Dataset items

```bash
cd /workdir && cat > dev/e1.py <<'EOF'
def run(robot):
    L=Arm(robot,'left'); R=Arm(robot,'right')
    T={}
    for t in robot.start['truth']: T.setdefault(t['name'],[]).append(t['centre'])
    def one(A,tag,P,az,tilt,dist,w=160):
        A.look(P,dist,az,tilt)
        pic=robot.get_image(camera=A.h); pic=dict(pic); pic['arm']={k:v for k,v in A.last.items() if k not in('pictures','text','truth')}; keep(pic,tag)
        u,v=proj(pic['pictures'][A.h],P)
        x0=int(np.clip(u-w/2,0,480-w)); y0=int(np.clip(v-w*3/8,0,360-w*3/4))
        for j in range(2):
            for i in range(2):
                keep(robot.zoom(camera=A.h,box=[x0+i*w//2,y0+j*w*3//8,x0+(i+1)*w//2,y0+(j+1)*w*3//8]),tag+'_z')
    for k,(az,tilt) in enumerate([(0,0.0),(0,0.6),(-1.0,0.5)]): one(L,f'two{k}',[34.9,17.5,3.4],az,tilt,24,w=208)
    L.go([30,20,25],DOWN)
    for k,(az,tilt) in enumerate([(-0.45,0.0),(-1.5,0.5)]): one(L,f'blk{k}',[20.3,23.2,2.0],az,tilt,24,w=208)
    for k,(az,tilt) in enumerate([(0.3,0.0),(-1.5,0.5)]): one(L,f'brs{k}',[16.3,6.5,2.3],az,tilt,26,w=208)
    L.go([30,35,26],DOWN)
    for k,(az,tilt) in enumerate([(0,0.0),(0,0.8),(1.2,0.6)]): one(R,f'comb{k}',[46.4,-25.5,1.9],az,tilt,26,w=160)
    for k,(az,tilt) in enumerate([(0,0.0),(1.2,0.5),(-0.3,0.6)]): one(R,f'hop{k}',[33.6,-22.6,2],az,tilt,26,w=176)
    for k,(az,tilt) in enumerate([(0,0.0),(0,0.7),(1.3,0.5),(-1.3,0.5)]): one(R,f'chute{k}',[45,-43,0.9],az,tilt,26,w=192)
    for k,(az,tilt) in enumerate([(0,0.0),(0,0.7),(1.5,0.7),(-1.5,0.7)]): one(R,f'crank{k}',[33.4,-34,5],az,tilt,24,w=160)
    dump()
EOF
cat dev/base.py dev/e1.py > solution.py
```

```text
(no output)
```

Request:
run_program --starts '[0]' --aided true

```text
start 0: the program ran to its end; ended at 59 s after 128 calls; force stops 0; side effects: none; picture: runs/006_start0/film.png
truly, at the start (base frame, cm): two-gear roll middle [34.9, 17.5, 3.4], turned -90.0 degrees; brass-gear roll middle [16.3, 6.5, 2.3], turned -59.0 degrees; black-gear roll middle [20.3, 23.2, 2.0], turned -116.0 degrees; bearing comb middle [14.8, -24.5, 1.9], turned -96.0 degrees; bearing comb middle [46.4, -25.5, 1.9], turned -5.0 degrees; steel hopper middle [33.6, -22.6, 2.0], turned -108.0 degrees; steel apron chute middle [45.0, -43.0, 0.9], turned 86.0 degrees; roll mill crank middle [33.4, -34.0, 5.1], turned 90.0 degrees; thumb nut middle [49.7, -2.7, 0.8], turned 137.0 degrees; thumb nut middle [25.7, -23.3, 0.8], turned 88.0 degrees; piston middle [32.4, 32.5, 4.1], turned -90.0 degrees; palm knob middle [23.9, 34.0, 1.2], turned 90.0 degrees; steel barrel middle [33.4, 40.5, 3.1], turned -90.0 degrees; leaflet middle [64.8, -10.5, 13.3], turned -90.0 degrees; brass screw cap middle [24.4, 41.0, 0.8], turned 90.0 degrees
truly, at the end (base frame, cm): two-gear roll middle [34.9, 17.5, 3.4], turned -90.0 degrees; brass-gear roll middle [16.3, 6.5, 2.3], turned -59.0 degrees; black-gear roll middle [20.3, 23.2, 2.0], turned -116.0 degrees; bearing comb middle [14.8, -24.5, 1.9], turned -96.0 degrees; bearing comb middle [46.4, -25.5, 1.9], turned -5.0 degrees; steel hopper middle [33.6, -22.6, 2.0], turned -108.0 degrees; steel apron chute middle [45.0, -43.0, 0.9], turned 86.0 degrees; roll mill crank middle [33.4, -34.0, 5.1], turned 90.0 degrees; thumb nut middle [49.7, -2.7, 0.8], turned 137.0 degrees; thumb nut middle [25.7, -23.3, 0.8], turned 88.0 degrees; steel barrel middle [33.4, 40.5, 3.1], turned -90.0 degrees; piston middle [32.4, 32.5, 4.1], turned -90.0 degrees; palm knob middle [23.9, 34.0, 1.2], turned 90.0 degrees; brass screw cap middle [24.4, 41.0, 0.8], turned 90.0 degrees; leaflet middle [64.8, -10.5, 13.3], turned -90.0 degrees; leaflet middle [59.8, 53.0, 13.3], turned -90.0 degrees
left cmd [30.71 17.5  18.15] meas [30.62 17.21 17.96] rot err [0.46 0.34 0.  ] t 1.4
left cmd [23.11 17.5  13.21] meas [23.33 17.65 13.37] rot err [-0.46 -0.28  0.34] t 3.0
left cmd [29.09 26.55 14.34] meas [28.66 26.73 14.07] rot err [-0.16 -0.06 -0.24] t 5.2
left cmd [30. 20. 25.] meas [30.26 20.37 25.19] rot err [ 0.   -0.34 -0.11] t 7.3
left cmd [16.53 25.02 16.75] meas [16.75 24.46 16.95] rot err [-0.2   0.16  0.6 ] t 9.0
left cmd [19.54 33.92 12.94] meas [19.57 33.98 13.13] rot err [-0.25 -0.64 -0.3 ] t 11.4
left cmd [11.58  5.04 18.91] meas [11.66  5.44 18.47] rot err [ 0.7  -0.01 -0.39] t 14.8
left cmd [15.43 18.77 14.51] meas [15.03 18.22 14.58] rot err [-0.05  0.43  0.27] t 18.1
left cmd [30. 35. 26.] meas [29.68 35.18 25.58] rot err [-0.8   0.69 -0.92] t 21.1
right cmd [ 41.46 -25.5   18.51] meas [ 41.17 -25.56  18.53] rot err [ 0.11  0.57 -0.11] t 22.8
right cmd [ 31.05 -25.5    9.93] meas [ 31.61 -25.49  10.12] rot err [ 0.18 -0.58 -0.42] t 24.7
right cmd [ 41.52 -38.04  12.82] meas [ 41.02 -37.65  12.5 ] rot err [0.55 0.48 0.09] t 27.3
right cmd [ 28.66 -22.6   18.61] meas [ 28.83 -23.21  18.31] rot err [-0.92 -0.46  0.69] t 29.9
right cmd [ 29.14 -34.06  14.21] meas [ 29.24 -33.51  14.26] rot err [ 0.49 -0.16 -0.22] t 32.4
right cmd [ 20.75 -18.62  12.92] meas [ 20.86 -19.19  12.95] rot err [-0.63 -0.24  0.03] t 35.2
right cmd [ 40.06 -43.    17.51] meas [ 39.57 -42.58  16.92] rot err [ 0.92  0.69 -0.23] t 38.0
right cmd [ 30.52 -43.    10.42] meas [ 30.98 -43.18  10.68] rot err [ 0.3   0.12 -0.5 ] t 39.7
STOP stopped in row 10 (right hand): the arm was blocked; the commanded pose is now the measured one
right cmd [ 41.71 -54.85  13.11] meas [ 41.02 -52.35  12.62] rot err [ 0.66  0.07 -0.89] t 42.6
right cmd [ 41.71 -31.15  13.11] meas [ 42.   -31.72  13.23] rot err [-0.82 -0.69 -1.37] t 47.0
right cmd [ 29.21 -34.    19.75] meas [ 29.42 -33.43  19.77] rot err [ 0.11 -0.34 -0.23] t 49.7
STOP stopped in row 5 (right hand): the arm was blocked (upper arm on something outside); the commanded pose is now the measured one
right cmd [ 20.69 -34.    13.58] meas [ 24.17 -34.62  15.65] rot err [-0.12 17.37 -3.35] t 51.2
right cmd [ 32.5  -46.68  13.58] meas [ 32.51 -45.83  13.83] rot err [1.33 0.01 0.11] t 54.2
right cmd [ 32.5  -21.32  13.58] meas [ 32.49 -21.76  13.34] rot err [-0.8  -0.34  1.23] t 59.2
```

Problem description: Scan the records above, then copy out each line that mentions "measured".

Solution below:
STOP stopped in row 10 (right hand): the arm was blocked; the commanded pose is now the measured one
STOP stopped in row 5 (right hand): the arm was blocked (upper arm on something outside); the commanded pose is now the measured one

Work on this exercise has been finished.